Schüsse in Mogadischu
In der Nacht auf den 25. April 2020 fallen in der somalischen Hauptstadt Mogadischu Schüsse. Das ist an sich nichts besonderes, in Mogadischu sind etliche Milizionäre unterwegs, auch bewaffnete Mitglieder der islamistischen Terrorgruppe Al-Shabaab. Die somalische Regierung ist nach einem jahrzehntelangen Bürgerkrieg immer noch schwach und hat nicht einmal in der Hauptstadt das Gewaltmonopol. Diesmal aber fallen die Schüsse aus der Waffe eines Polizisten und töten mindestens einen Menschen. Der Polizist ist im Einsatz, um die nächtliche Ausgangssperre zur Bekämpfung der Corona-Pandemie durchzusetzen. Die Nachricht von dem tödlichen Polizeieinsatz erreicht den Radiojournalisten Farhan Mohamed Hussein, kurz nachdem sich der Vorfall ereignet hat. Der Journalist des privaten Senders „Radio Kulmiye“ fährt sofort zum Ort des Geschehens, macht Fotos und führt Interviews. Noch während er arbeitet, wird er verhaftet, zur nächsten Polizeistation mitgenommen und dort gezwungen, seine Fotos und Audioaufnahmen zu löschen. Danach lassen ihn die Polizisten wieder frei.
Blankoscheck zum Vorgehen gegen die Presse
„Polizisten und Sicherheitskräfte glauben, dass sie einen Blankoscheck dafür bekommen haben, zu tun was sie wollen – auch im Umgang mit Journalisten“, kritisiert Omar Faruk Osman, Präsident des somalischen Journalistenverbandes NUSOJ. Somalia ist eins der gefährlichsten Länder für Journalisten weltweit, der Beruf für viele tödlich. Als Täter gelten meist Mitglieder der islamistischen Shabaab-Miliz, aber viele Morde bleiben unaufgeklärt. Medienvertreter leiden auch unter Repressionen der Regierung, werden eingeschüchtert, verhaftet, Sender oder Verlage geschlossen. Im Zusammenhang mit Covid-19 gehe es zwar nicht um Mord, aber die Verletzungen der Pressefreiheit seien gravierend, betont Hussein. Deren Zahl habe seit dem Beginn der Corona-Pandemie spürbar zugenommen.

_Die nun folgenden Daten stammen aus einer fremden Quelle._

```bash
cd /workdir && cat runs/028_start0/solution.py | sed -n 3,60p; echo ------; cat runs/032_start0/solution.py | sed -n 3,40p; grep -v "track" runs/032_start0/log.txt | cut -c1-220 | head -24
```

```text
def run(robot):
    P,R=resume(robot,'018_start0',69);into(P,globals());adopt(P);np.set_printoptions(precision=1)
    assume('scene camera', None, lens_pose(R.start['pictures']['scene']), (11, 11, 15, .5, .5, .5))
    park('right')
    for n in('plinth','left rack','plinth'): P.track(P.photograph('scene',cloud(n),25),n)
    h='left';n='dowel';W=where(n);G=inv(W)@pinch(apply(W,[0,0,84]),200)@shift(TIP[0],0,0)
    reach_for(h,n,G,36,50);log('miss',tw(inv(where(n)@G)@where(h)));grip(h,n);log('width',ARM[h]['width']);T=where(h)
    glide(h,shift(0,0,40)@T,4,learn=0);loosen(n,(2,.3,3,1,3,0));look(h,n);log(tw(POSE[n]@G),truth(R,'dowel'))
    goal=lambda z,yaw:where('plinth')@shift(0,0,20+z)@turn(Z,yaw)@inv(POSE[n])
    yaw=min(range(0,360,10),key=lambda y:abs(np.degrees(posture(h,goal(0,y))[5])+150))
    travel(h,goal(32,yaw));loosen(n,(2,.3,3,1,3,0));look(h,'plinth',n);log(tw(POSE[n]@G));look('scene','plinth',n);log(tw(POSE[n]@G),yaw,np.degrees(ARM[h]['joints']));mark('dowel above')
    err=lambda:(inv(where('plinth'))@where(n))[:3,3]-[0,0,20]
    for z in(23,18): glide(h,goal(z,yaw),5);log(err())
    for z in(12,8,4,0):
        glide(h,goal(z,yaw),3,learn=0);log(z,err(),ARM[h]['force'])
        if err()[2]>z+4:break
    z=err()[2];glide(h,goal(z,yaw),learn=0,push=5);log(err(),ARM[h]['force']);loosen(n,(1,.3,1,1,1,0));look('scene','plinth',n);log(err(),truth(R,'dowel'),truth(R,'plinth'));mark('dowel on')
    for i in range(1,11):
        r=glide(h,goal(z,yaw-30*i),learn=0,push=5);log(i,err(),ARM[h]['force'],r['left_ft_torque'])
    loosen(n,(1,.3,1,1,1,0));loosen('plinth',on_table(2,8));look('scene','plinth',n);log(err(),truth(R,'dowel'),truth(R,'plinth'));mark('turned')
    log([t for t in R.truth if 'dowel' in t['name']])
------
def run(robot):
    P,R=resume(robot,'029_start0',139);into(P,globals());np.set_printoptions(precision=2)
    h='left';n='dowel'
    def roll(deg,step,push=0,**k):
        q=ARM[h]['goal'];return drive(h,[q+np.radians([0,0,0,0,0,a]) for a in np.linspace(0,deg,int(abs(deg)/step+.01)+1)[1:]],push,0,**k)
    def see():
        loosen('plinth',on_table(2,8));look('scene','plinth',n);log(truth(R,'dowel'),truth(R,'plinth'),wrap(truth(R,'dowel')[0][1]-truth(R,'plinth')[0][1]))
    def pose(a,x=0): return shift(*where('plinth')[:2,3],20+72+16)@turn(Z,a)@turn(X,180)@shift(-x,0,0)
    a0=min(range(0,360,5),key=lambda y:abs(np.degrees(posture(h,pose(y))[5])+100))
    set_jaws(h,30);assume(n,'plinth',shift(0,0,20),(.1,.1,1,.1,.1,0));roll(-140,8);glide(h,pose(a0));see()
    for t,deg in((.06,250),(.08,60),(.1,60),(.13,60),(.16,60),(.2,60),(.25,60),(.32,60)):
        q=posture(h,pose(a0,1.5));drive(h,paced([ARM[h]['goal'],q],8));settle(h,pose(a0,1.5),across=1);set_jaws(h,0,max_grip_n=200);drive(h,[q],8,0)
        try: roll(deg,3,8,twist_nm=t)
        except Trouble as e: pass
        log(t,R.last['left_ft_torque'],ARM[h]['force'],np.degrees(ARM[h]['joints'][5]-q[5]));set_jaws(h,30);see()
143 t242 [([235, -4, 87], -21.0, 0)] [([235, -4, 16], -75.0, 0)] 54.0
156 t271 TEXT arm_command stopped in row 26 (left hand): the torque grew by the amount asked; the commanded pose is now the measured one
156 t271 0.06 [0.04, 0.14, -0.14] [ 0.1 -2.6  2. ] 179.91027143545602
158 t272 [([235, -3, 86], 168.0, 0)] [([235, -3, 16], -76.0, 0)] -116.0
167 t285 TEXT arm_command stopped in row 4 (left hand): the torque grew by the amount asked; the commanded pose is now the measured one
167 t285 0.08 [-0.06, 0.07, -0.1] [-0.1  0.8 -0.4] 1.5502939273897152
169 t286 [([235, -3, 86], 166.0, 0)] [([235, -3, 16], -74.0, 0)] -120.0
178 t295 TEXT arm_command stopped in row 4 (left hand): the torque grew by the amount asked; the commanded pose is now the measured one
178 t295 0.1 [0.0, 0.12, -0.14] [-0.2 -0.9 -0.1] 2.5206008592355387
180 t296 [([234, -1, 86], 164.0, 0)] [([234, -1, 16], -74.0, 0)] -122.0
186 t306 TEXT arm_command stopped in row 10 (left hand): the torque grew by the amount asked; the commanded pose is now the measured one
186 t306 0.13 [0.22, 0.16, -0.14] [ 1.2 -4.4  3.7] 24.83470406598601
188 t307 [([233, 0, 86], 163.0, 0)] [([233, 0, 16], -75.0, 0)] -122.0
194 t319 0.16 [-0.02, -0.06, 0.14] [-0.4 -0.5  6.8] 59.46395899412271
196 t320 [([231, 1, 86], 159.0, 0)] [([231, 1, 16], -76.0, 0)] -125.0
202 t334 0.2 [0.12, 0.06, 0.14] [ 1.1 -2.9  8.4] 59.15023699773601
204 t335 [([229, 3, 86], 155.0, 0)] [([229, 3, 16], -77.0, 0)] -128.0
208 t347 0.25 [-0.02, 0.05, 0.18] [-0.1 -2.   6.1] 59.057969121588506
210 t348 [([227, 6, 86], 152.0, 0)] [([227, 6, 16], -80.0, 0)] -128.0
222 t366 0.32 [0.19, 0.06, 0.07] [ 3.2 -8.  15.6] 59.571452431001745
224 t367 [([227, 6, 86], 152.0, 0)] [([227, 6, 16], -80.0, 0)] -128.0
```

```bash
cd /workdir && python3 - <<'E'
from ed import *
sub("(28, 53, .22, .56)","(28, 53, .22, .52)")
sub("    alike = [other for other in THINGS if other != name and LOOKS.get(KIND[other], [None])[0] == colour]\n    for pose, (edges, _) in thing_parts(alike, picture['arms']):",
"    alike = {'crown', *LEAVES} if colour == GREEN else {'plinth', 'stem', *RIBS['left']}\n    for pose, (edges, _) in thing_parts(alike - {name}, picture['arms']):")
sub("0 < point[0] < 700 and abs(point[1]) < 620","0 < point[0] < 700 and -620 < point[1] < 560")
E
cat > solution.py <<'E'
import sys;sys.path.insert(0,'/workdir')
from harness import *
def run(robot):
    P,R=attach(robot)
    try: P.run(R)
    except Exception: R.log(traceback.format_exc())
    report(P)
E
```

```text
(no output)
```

Geohrfeigt, vertrieben, verhaftet
Trotz der nächtlichen Ausgangssperre in Mogadischu dürfen sich Journalisten zwar theoretisch frei bewegen, weil die Regierung ihre Rolle als „essentiell“ anerkannt hat, aber die Praxis sei oft eine andere, beklagt Hussein. „In Somalia gab es einige Fälle, in denen Journalisten nur wegen ihrer Berichterstattung über Covid-19 gewalttätig angegriffen wurden.“ Die Polizisten hätten offenbar den Eindruck, bei der Durchsetzung der Sicherheitsauflagen freie Hand zu haben – auch gegenüber Journalisten. „Sie werden geohrfeigt, mit Stöcken geschlagen, an Interviews gehindert, und ihnen wird immer wieder der Zutritt zu Orten verwehrt, von denen sie berichten möchten.“
Kein Zugang zu Informationen
Ein weiteres Problem sieht Hussein darin, dass die Regierung der Presse den Zugang zu Informationen über die Pandemie verweigere. Die offiziellen Infektionszahlen sind relativ niedrig, bis Sonntagabend hat Somalia knapp 1600 Infektionen gemeldet und 61 Tote im Zusammenhang mit dem Virus. Allerdings wird kaum getestet, vermutlich spiegeln die Zahlen nicht das reale Infektionsgeschehen. „Die Autoritäten habe keine Ahnung von ihrer Informationspflicht. Sie verstehen die Rolle der Medien nicht, begreifen Journalisten als Feinde.“ Die Lage der Journalisten in Somalia beunruhigt auch Laetitia Bader von der internationalen Menschenrechtsorganisation Human Rights Watch. „Die somalischen Autoritäten müssen aufhören, Journalisten in einer Zeit zu verhaften und zu bedrohen, in denen die somalische Gesellschaft auf Informationen besonders angewiesen ist“, fordert Bader.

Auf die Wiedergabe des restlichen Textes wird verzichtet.